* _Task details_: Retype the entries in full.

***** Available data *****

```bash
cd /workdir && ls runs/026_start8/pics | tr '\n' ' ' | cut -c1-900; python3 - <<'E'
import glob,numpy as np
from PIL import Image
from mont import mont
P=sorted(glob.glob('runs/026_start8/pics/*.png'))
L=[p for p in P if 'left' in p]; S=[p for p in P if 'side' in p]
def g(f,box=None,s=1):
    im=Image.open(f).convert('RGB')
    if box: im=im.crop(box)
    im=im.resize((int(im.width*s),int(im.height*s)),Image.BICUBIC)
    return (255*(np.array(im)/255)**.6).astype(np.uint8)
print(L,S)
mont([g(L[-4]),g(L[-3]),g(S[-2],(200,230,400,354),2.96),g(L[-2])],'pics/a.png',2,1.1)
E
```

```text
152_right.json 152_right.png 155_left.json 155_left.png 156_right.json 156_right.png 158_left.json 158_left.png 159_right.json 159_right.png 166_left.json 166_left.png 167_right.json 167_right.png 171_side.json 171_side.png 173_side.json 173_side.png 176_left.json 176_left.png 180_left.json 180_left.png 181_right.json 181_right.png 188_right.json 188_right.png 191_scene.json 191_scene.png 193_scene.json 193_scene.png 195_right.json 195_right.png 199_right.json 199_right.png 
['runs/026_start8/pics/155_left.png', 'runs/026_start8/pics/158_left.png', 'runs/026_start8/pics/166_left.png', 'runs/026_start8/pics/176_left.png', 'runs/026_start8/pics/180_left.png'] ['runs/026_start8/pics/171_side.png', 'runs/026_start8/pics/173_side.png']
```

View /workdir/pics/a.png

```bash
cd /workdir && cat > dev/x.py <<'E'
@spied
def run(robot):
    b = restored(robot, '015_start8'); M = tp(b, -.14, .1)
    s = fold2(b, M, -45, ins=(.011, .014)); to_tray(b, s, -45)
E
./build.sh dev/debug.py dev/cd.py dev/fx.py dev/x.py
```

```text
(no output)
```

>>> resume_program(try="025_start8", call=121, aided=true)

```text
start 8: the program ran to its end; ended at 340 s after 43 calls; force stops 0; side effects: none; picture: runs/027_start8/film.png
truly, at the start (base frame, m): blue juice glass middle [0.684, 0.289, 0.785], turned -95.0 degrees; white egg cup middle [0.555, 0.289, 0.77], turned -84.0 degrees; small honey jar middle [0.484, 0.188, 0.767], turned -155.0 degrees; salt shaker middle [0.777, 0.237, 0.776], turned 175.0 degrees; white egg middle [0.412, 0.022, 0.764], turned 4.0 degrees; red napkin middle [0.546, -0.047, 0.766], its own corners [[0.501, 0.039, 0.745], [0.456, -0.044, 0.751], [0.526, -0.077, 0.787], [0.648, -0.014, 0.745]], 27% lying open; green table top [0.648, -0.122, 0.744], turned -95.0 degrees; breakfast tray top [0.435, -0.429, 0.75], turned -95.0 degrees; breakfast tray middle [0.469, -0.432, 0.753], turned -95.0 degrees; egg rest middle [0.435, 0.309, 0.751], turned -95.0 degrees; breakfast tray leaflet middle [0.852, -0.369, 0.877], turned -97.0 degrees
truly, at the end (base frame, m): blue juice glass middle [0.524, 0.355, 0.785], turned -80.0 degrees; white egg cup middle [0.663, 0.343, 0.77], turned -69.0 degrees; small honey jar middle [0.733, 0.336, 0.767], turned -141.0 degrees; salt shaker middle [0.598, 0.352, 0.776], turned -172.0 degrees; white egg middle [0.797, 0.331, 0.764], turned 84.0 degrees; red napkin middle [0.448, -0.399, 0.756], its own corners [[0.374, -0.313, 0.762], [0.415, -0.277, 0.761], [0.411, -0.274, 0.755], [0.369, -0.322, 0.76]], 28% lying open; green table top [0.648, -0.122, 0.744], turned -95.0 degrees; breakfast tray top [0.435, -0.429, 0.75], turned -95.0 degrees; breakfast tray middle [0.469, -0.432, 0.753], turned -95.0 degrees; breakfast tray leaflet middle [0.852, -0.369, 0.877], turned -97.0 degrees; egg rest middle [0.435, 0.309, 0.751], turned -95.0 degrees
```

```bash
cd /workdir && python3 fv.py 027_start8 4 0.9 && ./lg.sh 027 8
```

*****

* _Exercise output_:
```bash
cd /workdir && ls runs/026_start8/pics | tr '\n' ' ' | cut -c1-900; python3 - <<'E'
import glob,numpy as np
from PIL import Image
from mont import mont
P=sorted(glob.glob('runs/026_start8/pics/*.png'))
L=[p for p in P if 'left' in p]; S=[p for p in P if 'side' in p]
def g(f,box=None,s=1):
    im=Image.open(f).convert('RGB')
    if box: im=im.crop(box)
    im=im.resize((int(im.width*s),int(im.height*s)),Image.BICUBIC)
    return (255*(np.array(im)/255)**.6).astype(np.uint8)
print(L,S)
mont([g(L[-4]),g(L[-3]),g(S[-2],(200,230,400,354),2.96),g(L[-2])],'pics/a.png',2,1.1)
E
```

```text
152_right.json 152_right.png 155_left.json 155_left.png 156_right.json 156_right.png 158_left.json 158_left.png 159_right.json 159_right.png 166_left.json 166_left.png 167_right.json 167_right.png 171_side.json 171_side.png 173_side.json 173_side.png 176_left.json 176_left.png 180_left.json 180_left.png 181_right.json 181_right.png 188_right.json 188_right.png 191_scene.json 191_scene.png 193_scene.json 193_scene.png 195_right.json 195_right.png 199_right.json 199_right.png 
['runs/026_start8/pics/155_left.png', 'runs/026_start8/pics/158_left.png', 'runs/026_start8/pics/166_left.png', 'runs/026_start8/pics/176_left.png', 'runs/026_start8/pics/180_left.png'] ['runs/026_start8/pics/171_side.png', 'runs/026_start8/pics/173_side.png']
```

View /workdir/pics/a.png

```bash
cd /workdir && cat > dev/x.py <<'E'
@spied
def run(robot):
    b = restored(robot, '015_start8'); M = tp(b, -.14, .1)
    s = fold2(b, M, -45, ins=(.011, .014)); to_tray(b, s, -45)
E
./build.sh dev/debug.py dev/cd.py dev/fx.py dev/x.py
```

```text
(no output)
```

>>> resume_program(try="025_start8", call=121, aided=true)

```text
start 8: the program ran to its end; ended at 340 s after 43 calls; force stops 0; side effects: none; picture: runs/027_start8/film.png
truly, at the start (base frame, m): blue juice glass middle [0.684, 0.289, 0.785], turned -95.0 degrees; white egg cup middle [0.555, 0.289, 0.77], turned -84.0 degrees; small honey jar middle [0.484, 0.188, 0.767], turned -155.0 degrees; salt shaker middle [0.777, 0.237, 0.776], turned 175.0 degrees; white egg middle [0.412, 0.022, 0.764], turned 4.0 degrees; red napkin middle [0.546, -0.047, 0.766], its own corners [[0.501, 0.039, 0.745], [0.456, -0.044, 0.751], [0.526, -0.077, 0.787], [0.648, -0.014, 0.745]], 27% lying open; green table top [0.648, -0.122, 0.744], turned -95.0 degrees; breakfast tray top [0.435, -0.429, 0.75], turned -95.0 degrees; breakfast tray middle [0.469, -0.432, 0.753], turned -95.0 degrees; egg rest middle [0.435, 0.309, 0.751], turned -95.0 degrees; breakfast tray leaflet middle [0.852, -0.369, 0.877], turned -97.0 degrees
truly, at the end (base frame, m): blue juice glass middle [0.524, 0.355, 0.785], turned -80.0 degrees; white egg cup middle [0.663, 0.343, 0.77], turned -69.0 degrees; small honey jar middle [0.733, 0.336, 0.767], turned -141.0 degrees; salt shaker middle [0.598, 0.352, 0.776], turned -172.0 degrees; white egg middle [0.797, 0.331, 0.764], turned 84.0 degrees; red napkin middle [0.448, -0.399, 0.756], its own corners [[0.374, -0.313, 0.762], [0.415, -0.277, 0.761], [0.411, -0.274, 0.755], [0.369, -0.322, 0.76]], 28% lying open; green table top [0.648, -0.122, 0.744], turned -95.0 degrees; breakfast tray top [0.435, -0.429, 0.75], turned -95.0 degrees; breakfast tray middle [0.469, -0.432, 0.753], turned -95.0 degrees; breakfast tray leaflet middle [0.852, -0.369, 0.877], turned -97.0 degrees; egg rest middle [0.435, 0.309, 0.751], turned -95.0 degrees
```

```bash
cd /workdir && python3 fv.py 027_start8 4 0.9 && ./lg.sh 027 8
```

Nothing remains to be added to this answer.